Le cinéma suisse ne trouvera pas son salut en ligne

16.09.2020 – Katy Romy, swissinfo.ch

Les plateformes qui mettent à l’honneur les films suisses ont connu une croissance rapide durant le semi-confinement. Pourtant cela ne suffira pas pour sauver le cinéma d’auteur à la sauce helvétique.

Salles de cinéma closes, tournages suspendus, festivals du film annulés. Durant presque deux mois, le confinement imposé à la Suisse pour se protéger de la pandémie de coronavirus a mis l’industrie du film à l’arrêt.

Que ce soit pour tuer le temps ou assouvir leur passion du cinéma, les confinés de toute la planète se sont tournés vers le streaming ou la vidéo à la demande (VOD). La consommation de films a atteint des records. Netflix, le leader du domaine, a enregistré la plus forte croissance de son histoire. Sur les plateformes des géants américains, les petites productions suisses sont toutefois invisibles.

Le cinéma helvétique est mis en exergue sur des portails locaux, comme Cinefile, Filmingo ou Artfilm, qui ont aussi connu une croissance rapide au plus fort de la pandémie de Covid-19. Filmingo a vu le nombre de ses utilisateurs quadrupler.
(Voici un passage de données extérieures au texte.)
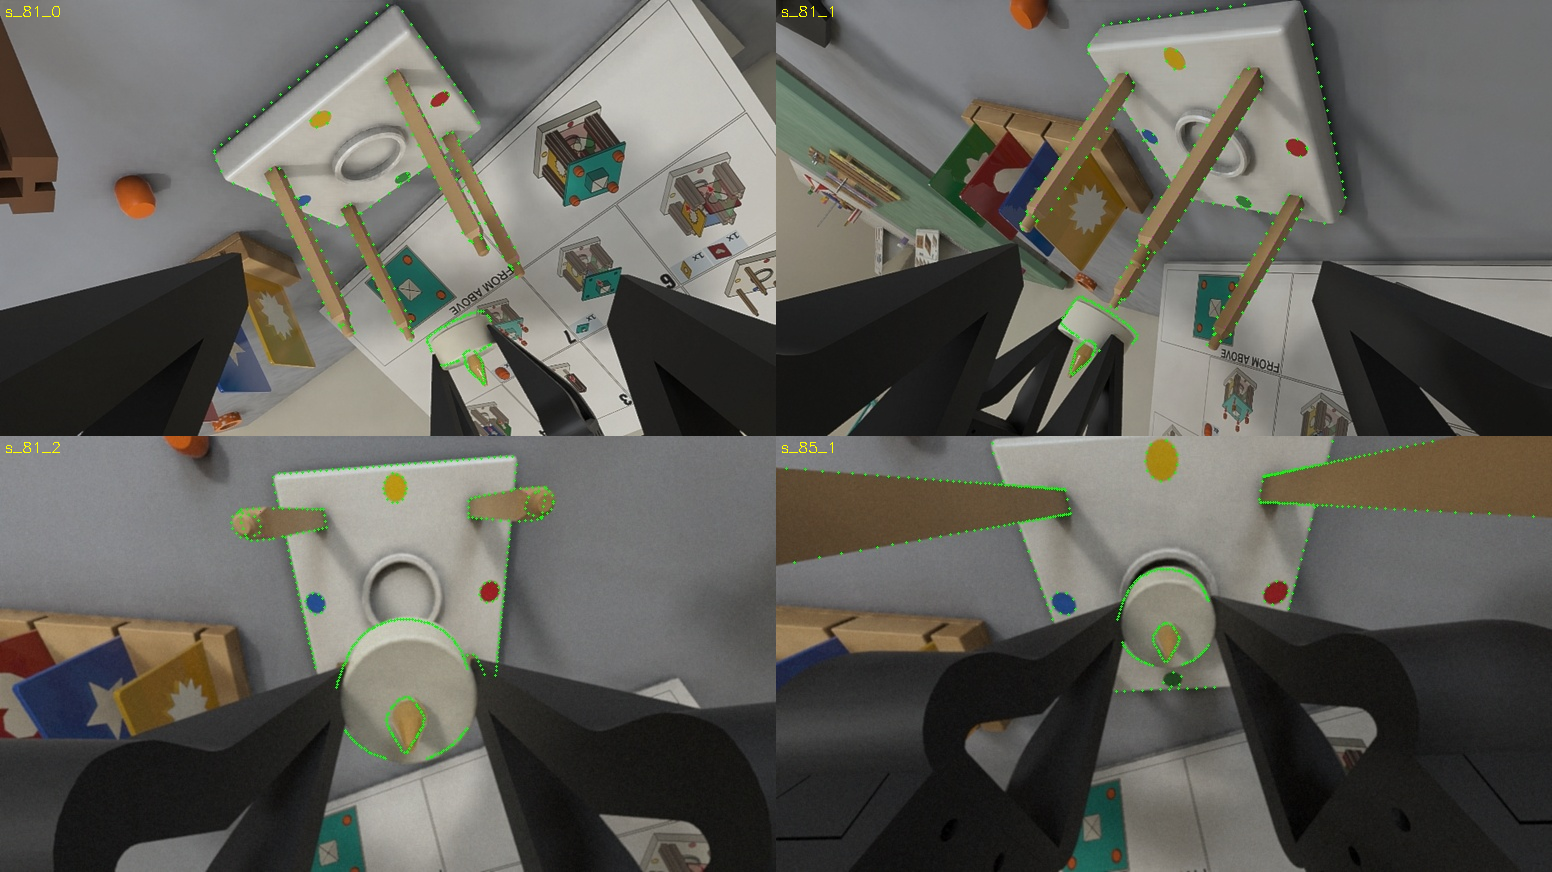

Cinefile a comptabilisé cinq fois plus de visionnages que sur l’ensemble de l’année 2019, alors que sur la petite plateforme Artfilm, exclusivement consacrée aux productions suisses, le trafic a été vingt fois supérieur à la normale. Malgré sa croissance significative, le streaming ne constitue pas la planche de salut du cinéma suisse, estiment toutefois les acteurs de la branche.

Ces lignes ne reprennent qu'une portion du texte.